Best practices in identity governance are not a mystery. In this blog of our “Making Sense of the Latest IGA Guidance” series, we show how proven frameworks from NIST, ISO, IDPro, and other communities guide secure, efficient, and auditable Identity Governance and Administration (IGA) programs. Learn how organizations can reduce risk, streamline compliance, and achieve predictable success without reinventing the wheel.
Mark Cox, CIDPRO™

Mark Cox, CIDPRO™

AVP, Strategic IAM Advisory Services

In the next installment of our “Making Sense of the Latest IGA Guidance” series, we explore why proven best practices in IGA exist and how disciplined frameworks lead to predictable, auditable success.

In a recent industry report, analysts claimed that “there is no single best practice approach or universal feature set for IGA initiatives.”

At Fischer Identity, we respectfully disagree.

For more than 20 years, best practices in Identity Governance and Administration (IGA) have been well-documented, peer-validated, and successfully implemented across industries. The challenge isn’t that these frameworks don’t exist. Many organizations and vendors simply don’t follow them.

Modern IGA doesn’t require guesswork. It requires discipline, data, and design.

Best Practices in IGA Are Not a Mystery: They’re a Standard

The identity management community has spent decades refining what “good” looks like. Organizations like IDPro, NIST, ISO, InCommon, and (ISC)² have clearly established best practices covering identity assurance, access governance, and lifecycle automation.

These frameworks consistently emphasize the same foundational principles:

  • Accurate, authoritative data sources
  • Automated lifecycle management
  • Least privilege and policy-based access control
  • Regular certification and attestation cycles
  • Auditability and transparency
  • No-code configurability for agility and sustainability

These aren’t theoretical — they’re measurable and repeatable.

The Problem Isn’t the Absence of Standards: It’s the Abandonment of Them

Many IGA programs fail not because standards don’t exist, but because vendors or implementers deviate from them in the name of “flexibility” or “speed.”

In reality, those shortcuts lead to:

  • Fragile custom code that breaks during upgrades
  • Inconsistent provisioning and deprovisioning logic
  • Conflicting sources of truth for identity data
  • Manual governance tasks that erode compliance

Fischer Identity eliminates these pitfalls by adhering to best practices from the ground up.

Our strategic advisory, platform and implementation methodology were built to enforce identity discipline, not bypass it. That’s why every Fischer deployment is configuration-driven, policy-aligned, and auditable by design.
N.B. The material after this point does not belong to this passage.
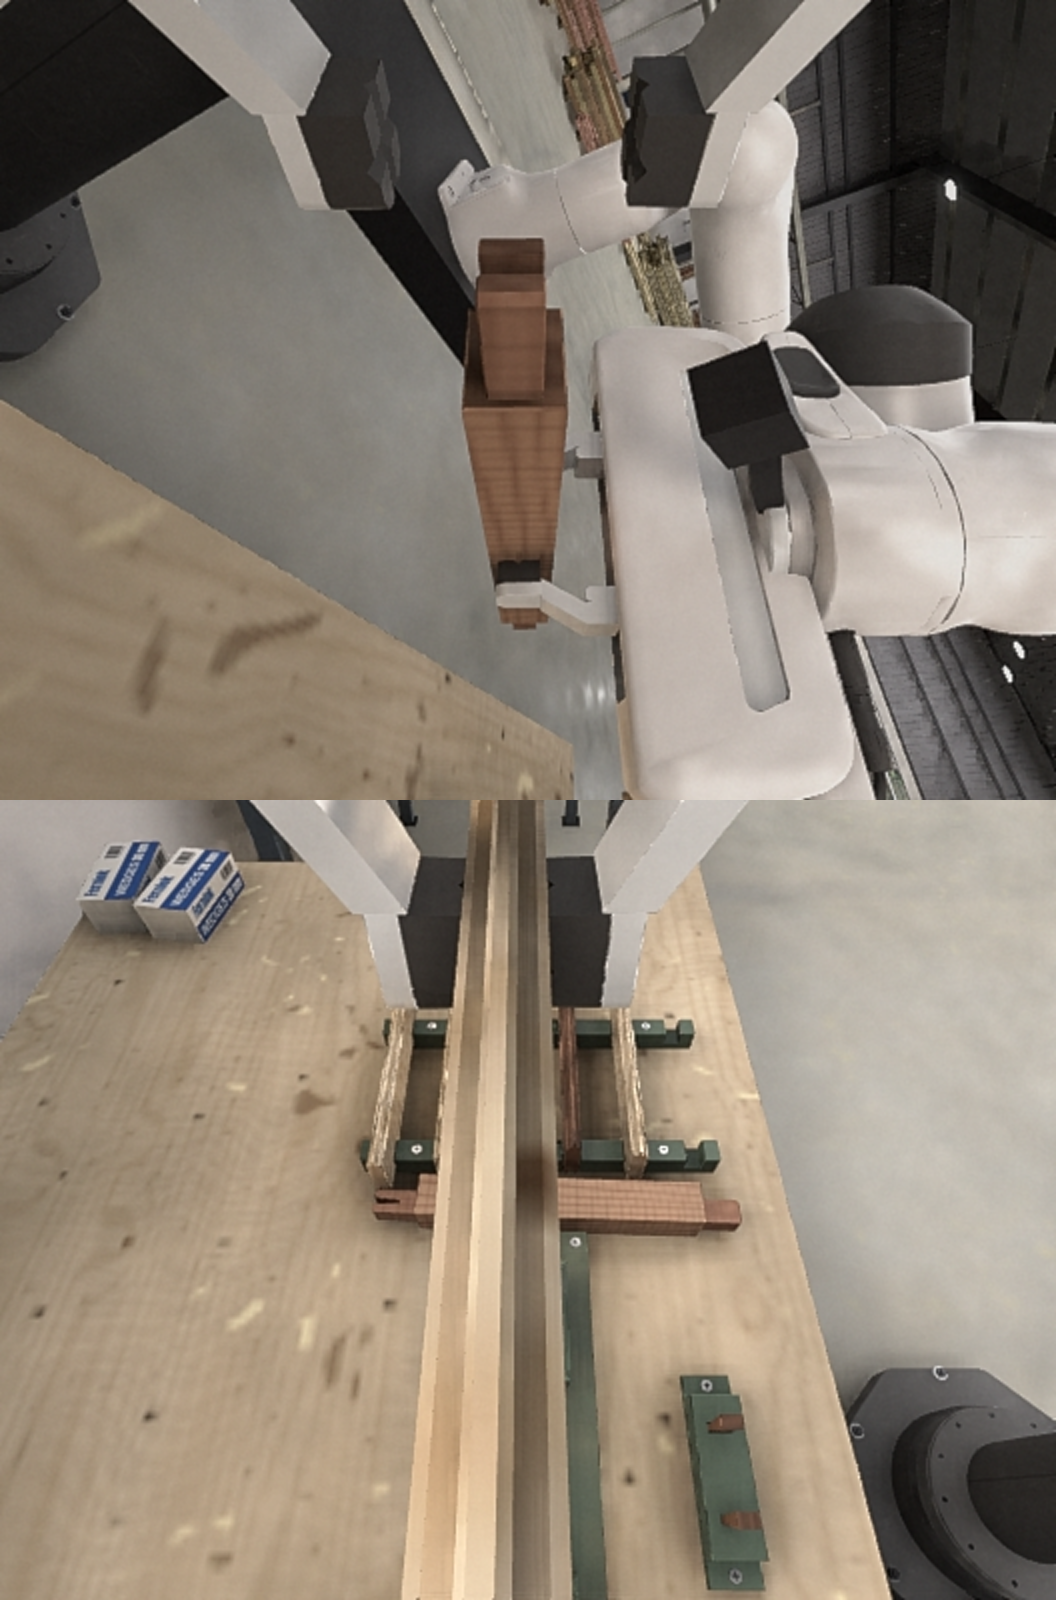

Fischer Identity’s Best-Practice Framework in Action

Our solution operationalizes best practices through a simple but powerful foundation:

1. Authoritative Source Alignment

Your IAM system is only as reliable as your data. Fischer connects directly to authoritative systems such as HR, Student Information Systems, ERP, and CRM, ensuring identity accuracy from the start.

2. Automated Lifecycle Governance

Fischer’s automation engine manages provisioning, deprovisioning, and certification in real time, ensuring compliance without manual oversight.

3. Policy-Driven Access Models (RBAC, ABAC, PBAC)

Fischer supports role-, attribute-, and policy-based controls natively, allowing complex access logic to be managed through configuration, not code.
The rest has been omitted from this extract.